His mission, he recently told USBE Online, "is to look at biological constructs to see what lessons are to be learned." His special interest today is finding ways to improve visual systems for robotics. For example, he has worked on developing a handheld device with sensors that give verbal cues to identify objects in its "visual" range. For the blind, this device is like another set of eyes. After a short learning phase, the device, which resembles a flashlight, can recognize objects such as a favorite coffee cup, a hairbrush, or other household objects and tell the user when it is in front of her or him.
Improved visual sensors are in great demand by the Department of Defense, for example, which is funding most of the enabling work. The DoD wants to have unmanned aerial vehicles (UAVs) -- similar to those used during the recent combat in Afghanistan and Iraq -- that can follow people through the countryside or city streets, or fly through caves, using robotic vision. The goal is to build sensors that will enable robotic applications to perform these tasks automatically, on their own initiative, without specific directions from human controllers.
In addition to its military applications, civilian "first responders" could use equipment with improved visual sensors to search through rubble, crawl into tight spaces, and even "walk" through fire.
His wide-ranging interests go beyond vision systems, however. Dr. Etienne-Cummings collaborates with a biologist at the University of Maryland, where he also holds an appointment, to study the primitive spinal cord of lampreys.
"Human and animal spinal cords are extremely complex," he says. "You can't make the leap from fish to mammal, but it's an important first step in the puzzle."
The researchers' dream is to build chips that will mimic the human spinal cord, filling in gaps in the nervous tissue after a spinal-cord injury.
"But that's 15 to 20 years away," he says.
Robotics will be the first field to benefit from this research. Imagine bipedal robots that walk as naturally and smoothly as humans.
"We hope to take what we learn from fish and then make robots that can move the same way," Dr. Etienne-Cummings says.
Unlike the digital chips we rely on today, neurobiologically inspired circuits represent a continuum of values not possible when using 0s and 1s as codes. This provides smoother, human-like movement. Imagine using this technology, for example, with amputees who need a reconstructed lower limb that will receive smooth, continuous signals from hips and thighs to move up or down, bend, or stretch. Or conversely, he says, "imagine leg braces or boots that enable the wearer to run faster, jump higher, and dunk like Michael Jordan!"

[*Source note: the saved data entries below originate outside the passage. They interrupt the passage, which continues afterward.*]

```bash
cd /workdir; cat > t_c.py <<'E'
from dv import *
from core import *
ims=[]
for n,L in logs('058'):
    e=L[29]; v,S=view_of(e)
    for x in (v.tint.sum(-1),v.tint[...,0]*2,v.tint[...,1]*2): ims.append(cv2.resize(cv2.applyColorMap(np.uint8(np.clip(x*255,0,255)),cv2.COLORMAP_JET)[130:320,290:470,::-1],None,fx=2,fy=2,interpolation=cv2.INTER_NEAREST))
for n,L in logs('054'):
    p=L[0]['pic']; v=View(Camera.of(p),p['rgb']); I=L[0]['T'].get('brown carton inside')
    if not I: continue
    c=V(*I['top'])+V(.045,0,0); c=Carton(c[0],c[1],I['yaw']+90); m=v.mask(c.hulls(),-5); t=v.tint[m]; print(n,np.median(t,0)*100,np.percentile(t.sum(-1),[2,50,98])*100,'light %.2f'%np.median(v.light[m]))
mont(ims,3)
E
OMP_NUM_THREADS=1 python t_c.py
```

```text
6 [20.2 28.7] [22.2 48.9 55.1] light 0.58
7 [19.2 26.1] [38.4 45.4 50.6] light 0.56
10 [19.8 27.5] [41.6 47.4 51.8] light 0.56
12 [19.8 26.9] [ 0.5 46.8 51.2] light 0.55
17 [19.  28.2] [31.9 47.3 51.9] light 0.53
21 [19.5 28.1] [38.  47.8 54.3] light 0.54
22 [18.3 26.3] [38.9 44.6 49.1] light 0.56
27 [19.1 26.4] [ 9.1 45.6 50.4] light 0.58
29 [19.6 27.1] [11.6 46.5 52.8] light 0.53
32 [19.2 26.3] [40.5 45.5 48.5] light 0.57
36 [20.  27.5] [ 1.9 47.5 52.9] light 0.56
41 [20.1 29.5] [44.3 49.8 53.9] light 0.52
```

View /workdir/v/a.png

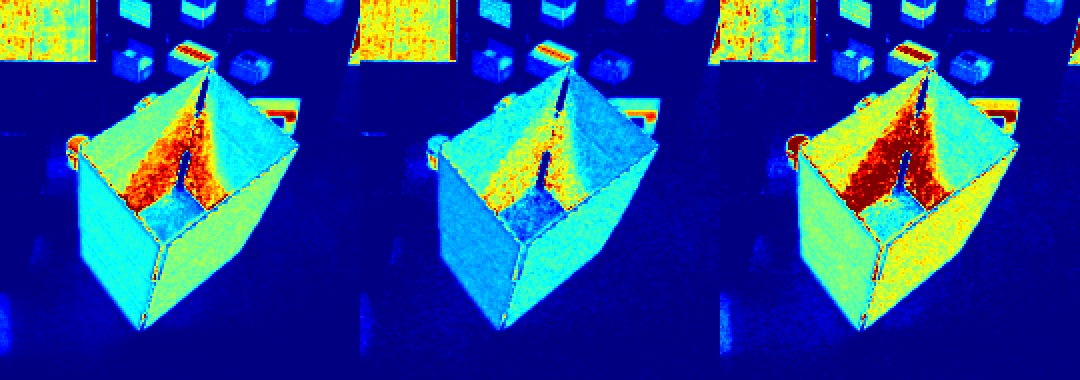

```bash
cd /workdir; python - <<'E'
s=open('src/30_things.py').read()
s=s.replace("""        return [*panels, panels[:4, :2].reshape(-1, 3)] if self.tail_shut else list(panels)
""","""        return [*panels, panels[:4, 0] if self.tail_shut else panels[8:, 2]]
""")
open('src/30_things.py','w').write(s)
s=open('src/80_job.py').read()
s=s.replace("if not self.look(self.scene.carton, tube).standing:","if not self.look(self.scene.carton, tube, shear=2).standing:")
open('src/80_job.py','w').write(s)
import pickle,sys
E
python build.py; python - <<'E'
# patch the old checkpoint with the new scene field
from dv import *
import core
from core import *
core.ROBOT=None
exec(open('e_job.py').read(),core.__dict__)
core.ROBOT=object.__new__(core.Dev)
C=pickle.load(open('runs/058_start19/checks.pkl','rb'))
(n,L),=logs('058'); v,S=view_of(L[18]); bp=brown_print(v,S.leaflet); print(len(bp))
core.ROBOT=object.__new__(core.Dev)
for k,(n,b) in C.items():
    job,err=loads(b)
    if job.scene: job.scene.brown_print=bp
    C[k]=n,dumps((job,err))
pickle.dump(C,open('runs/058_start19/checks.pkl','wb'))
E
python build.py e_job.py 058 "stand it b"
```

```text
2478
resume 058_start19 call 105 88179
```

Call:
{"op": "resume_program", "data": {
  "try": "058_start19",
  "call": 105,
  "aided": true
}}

Dr. Etienne-Cummings developed an early interest in understanding how things work."I was always good at math and interested in physics," he remembers.
He studied how transistors work while he was an undergraduate in physics at Lincoln University, an historically Black school in Pennsylvania. From there, he went on to the University of Pennsylvania to study engineering, ultimately receiving his Ph.D. with a special interest in integrated circuits.
Ralph Etienne-Cummings moved to England at the age of 12 and, at 18, came to America with his mother and father. But he has not forgotten the sandy beaches and rugged cliffs of Seychelles, and he has never lost his youthful interest in understanding exactly how things work.